Davis stayed in Barrera's theater classes through two semesters. As an instructor, the program barred Barrera from asking his students about the reason for their incarceration. But while on a long drive to prison one week, Barrera says one of the other college-aged instructors caved to curiosity and Googled Davis' name.

Barrera says he was initially frightened by the results.
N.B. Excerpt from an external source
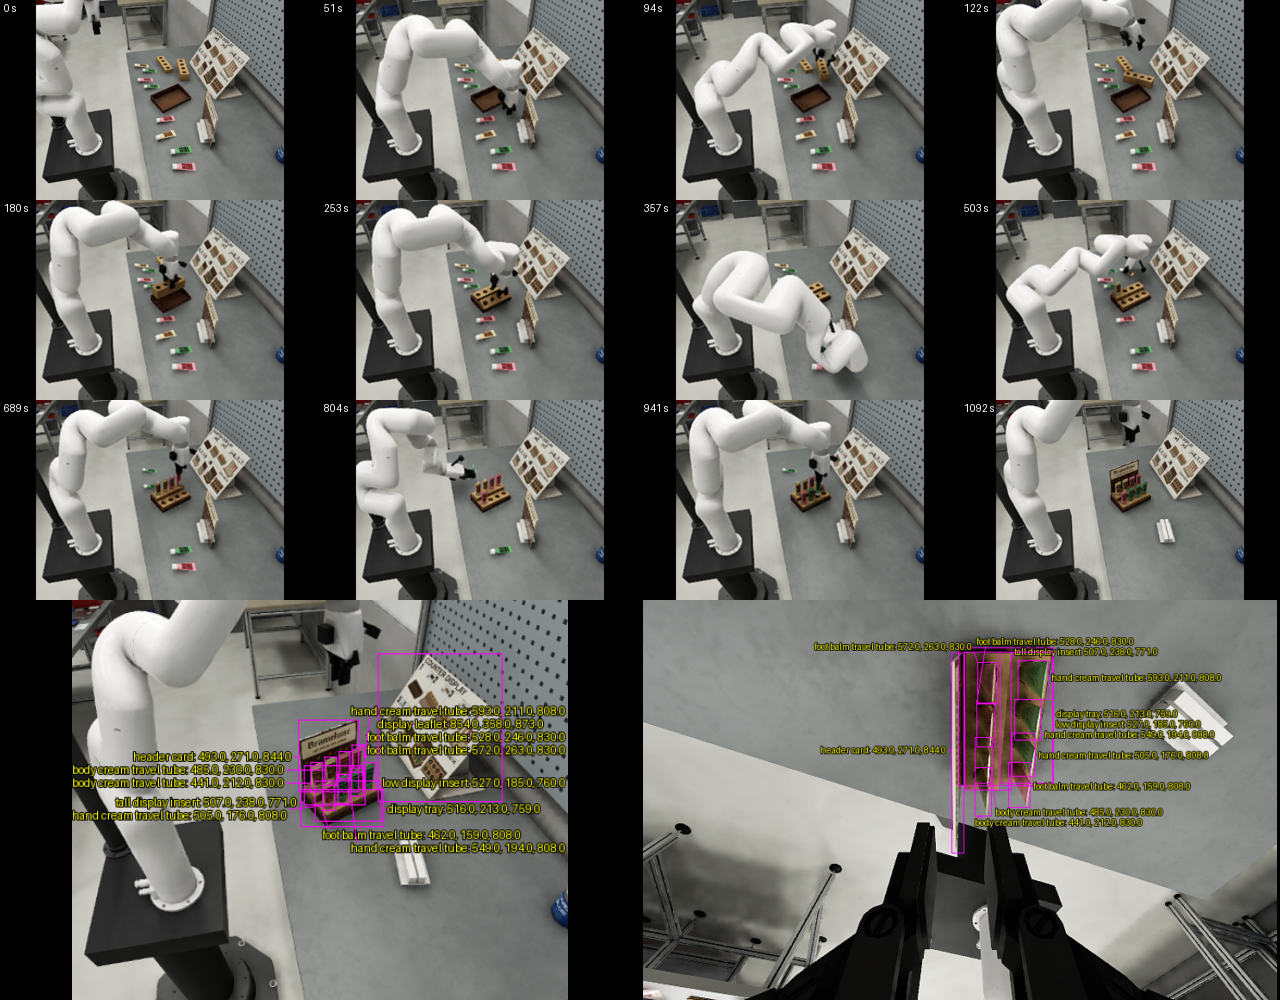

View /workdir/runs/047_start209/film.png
The reports described a violent bombing campaign thwarted by the FBI.

Over time, however, Barrera says he came to see something different in Davis, a presence the young actor used to command attention, deliver a monologue or launch into song from a "stage" made from nothing but a few chairs pushed next to the wall in a multi-tiered cellblock.

"I just remember him standing there, and everybody just stepping aside," Barrera says. "He was in the center of that open space, and all eyes were on him."

Looking back on what he knows about Davis' past, Barrera wonders if those same talents made him the perfect casting choice to star in the FBI's stage-managed bomb plot.

"He's essentially being targeted for being good at who he is, right? These are qualities that have potential to move the masses," Barrera points out. "He's so likable, so relatable, and there's charisma behind it. For an intelligence agency, maybe these are the types of people that you fear — because you don't know how much power they hold."

Perhaps. Ron Himes has a slightly different theory. The founder of St. Louis' Black Rep, Himes had directed a fifteen-year-old Davis in a 2008 stage production of the anti-Apartheid musical Sarafina.

He had followed the young actor's career from then on — until it was halted by Davis' other endeavors.

"He was serious and committed to the work," Himes recalls of Davis' role in the musical. "It was shock and disbelief for me when he was arrested. None of that seemed to fit the character of the person that I knew. None of it seemed to be feasible."

Himes lived through the civil rights era of the 1960s. He had experienced the rise and fall of the original Black Panthers, their ranks cut away by FBI infiltration.

In these movements for civil rights, Himes reflects, it always seems to be the young, the most idealistic, who pay the steepest price.

"This has been a continuous fight since the time Black people landed in America," he says. "Each generation of young people picks up the mantle, and when you are in that phase of life, in that phase of the movement, what you see is the need to be totally committed to effecting a change. You believe there are righteous people who believe like you believe."

And in that moment, Himes cautions, "that has the capacity to make you vulnerable to manipulation."

That's what the FBI was looking for, Himes concludes.

"They needed to find a pawn," he says. "They needed to find someone that they could manipulate. And unfortunately, in this instance, it was Olajuwon."